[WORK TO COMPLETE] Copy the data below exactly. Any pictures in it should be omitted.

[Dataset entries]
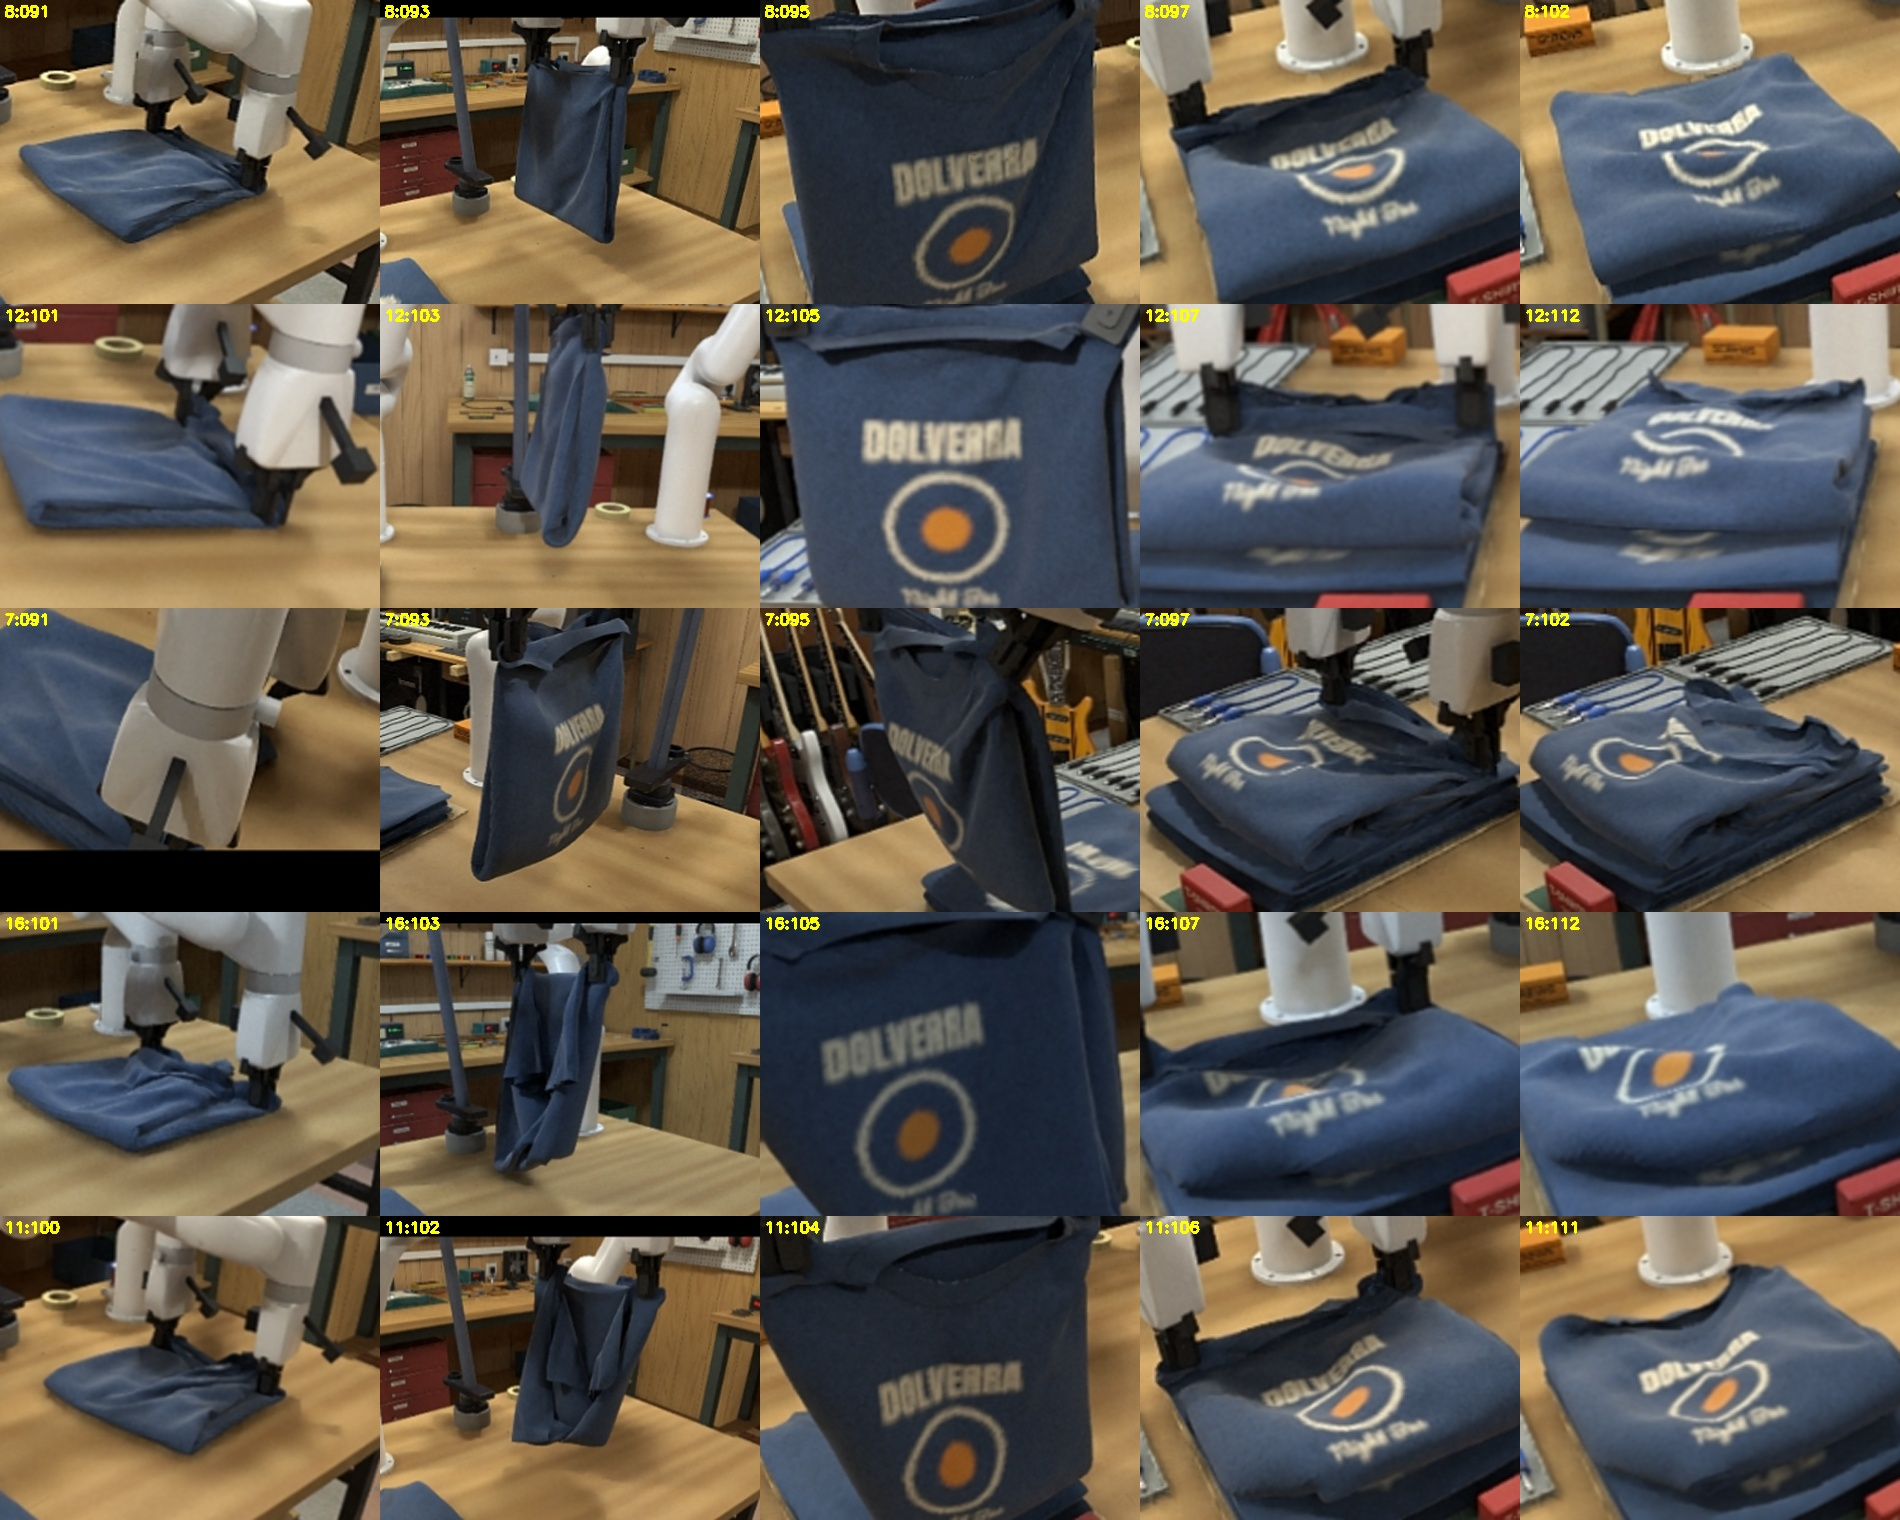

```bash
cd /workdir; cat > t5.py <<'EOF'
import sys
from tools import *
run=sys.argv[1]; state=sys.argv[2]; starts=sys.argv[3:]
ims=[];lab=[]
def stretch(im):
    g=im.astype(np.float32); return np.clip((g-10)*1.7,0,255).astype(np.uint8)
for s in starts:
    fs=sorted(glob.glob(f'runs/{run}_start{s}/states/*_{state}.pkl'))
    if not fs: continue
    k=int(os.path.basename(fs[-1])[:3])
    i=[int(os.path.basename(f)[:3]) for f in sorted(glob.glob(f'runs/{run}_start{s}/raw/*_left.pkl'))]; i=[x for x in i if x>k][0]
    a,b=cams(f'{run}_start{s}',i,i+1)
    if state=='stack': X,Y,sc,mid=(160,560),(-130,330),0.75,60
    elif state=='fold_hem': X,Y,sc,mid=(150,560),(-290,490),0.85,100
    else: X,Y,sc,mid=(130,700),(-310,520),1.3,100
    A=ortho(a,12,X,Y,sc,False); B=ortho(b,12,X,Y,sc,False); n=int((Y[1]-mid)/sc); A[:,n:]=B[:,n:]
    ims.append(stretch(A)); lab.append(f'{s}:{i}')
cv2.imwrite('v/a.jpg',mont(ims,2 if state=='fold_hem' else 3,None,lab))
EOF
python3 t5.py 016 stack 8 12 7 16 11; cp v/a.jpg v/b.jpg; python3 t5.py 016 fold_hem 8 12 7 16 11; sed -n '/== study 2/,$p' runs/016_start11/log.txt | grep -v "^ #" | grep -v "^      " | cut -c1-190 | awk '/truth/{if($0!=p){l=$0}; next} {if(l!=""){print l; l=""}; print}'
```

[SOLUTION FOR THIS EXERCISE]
```bash
cd /workdir; cat > t5.py <<'EOF'
import sys
from tools import *
run=sys.argv[1]; state=sys.argv[2]; starts=sys.argv[3:]
ims=[];lab=[]
def stretch(im):
    g=im.astype(np.float32); return np.clip((g-10)*1.7,0,255).astype(np.uint8)
for s in starts:
    fs=sorted(glob.glob(f'runs/{run}_start{s}/states/*_{state}.pkl'))
    if not fs: continue
    k=int(os.path.basename(fs[-1])[:3])
    i=[int(os.path.basename(f)[:3]) for f in sorted(glob.glob(f'runs/{run}_start{s}/raw/*_left.pkl'))]; i=[x for x in i if x>k][0]
    a,b=cams(f'{run}_start{s}',i,i+1)
    if state=='stack': X,Y,sc,mid=(160,560),(-130,330),0.75,60
    elif state=='fold_hem': X,Y,sc,mid=(150,560),(-290,490),0.85,100
    else: X,Y,sc,mid=(130,700),(-310,520),1.3,100
    A=ortho(a,12,X,Y,sc,False); B=ortho(b,12,X,Y,sc,False); n=int((Y[1]-mid)/sc); A[:,n:]=B[:,n:]
    ims.append(stretch(A)); lab.append(f'{s}:{i}')
cv2.imwrite('v/a.jpg',mont(ims,2 if state=='fold_hem' else 3,None,lab))
EOF
python3 t5.py 016 stack 8 12 7 16 11; cp v/a.jpg v/b.jpg; python3 t5.py 016 fold_hem 8 12 7 16 11; sed -n '/== study 2/,$p' runs/016_start11/log.txt | grep -v "^ #" | grep -v "^      " | cut -c1-190 | awk '/truth/{if($0!=p){l=$0}; next} {if(l!=""){print l; l=""}; print}'
```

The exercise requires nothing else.